If my children are anything like me, I realize that having control is the comfort zone….but we all need to be reminded  that magic happens outside the comfort zone and sometimes we need a team to help get us there.

~Cakes~

And the Oscar goes to…

Yesterday ended up a bit dramatic and I am still tallying votes as to which of us should get the Oscar!   My children were too busy playing to hear the phone and didn’t pick up after 8 calls, luckily I was on my way home, but I was hoping that they would be ready to go when I arrived.   I was fuming, but kept it under control and used it as a time to teach about fight or flight reactions.    I also explained that when a Mother’s fear and anger mix, you get SUPERMOM….and told stories of Moms saving their children with incredible feats of strength and speed because of this rush of SUPERMOM adrenaline.   I also explained that this can make Mom cranky, as well.    We all laughed and I thought, “Yes, I did it!  I didn’t blow up, I didn’t yell.  The situation is resolved and I look Awesome!”   I definitely have to have some supporting actress in a drama role points there.

The boys and I had a good afternoon of lunch and desserts before heading home to bake cupcakes.   The boys helped wash dishes and get things ready to go.   My middles son gave a great performance of slap stick with “where does this dish go, oops I spilled water on the floor again” shenanigans.  I was none too impressed, but we got through it.

Then my husband and daughter got home.  My husband, seeing that I was swamped in the kitchen made an excellent disappearing act, but not as good as David Copperfield….no Oscar there.   Then finding out that the computer had an issue, it became clear that he could possibly show some sign of Oscar worthy anger soon.    In allowing him to have some time to fix the computer, I took all the kids to help sell cupcakes, this is where it got good.
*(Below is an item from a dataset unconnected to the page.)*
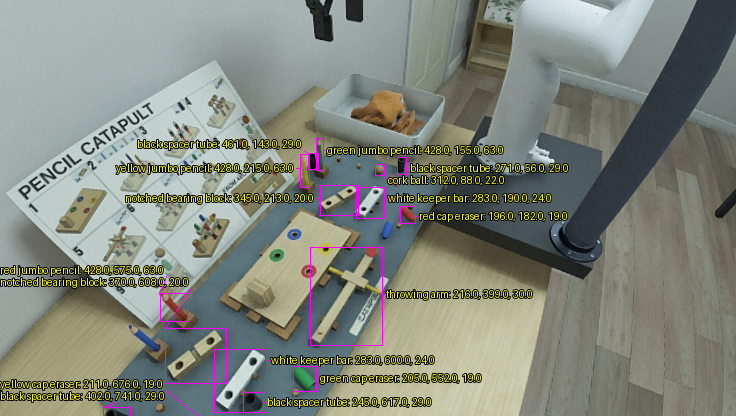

My oldest son was irritated with his siblings and started to act out, then felt bad because he thought he messed of the computer and did a short performance of “leave me alone, I don’t want to talk to you”…..we gave him space and he came around, but our daughter gave an almost two hour long performance of “let me cry and whine and carry on about EVERYTHING!”….it was epic and I know she wins the leading actress in a drama Oscar….I really hope that pays off in my future.  She could be a great actress and I hope she remember me when she does!

But, then we got home.  We ate supper as a family.  We calmed down.  We snuggled together.  We laughed.  And I realized again that no matter the struggles and drama, I am immensely blessed!  My children are smart, happy, funny, kind, and healthy.   I will take the drama for all that 🙂

Life is lively!

~Cakes~

Your Characters

Who are the characters in the story of your life?

A roommate I had always talked about the characters in our lives.  The people who are main characters, those who make staring roles and those who make guest appearances.  Those who become part of the plot and those that remain in the back ground.   The good guys, the bad guys and everyone in between.

He is a writer and now that I am writing I see his point more.  We all have our own story.  We have choices about who the main characters of our story are.  We also have choices about our personal character and who we become.   And really, we can remove a character along the way if they no longer fit into our story ( both good and bad).

Who are your main characters?  Who are your guest stars?  Are you making a good story?  If not, start a new chapter and keep on dreaming.

I am making the most of my story; love, adventure, heartache, joy….it is thrilling!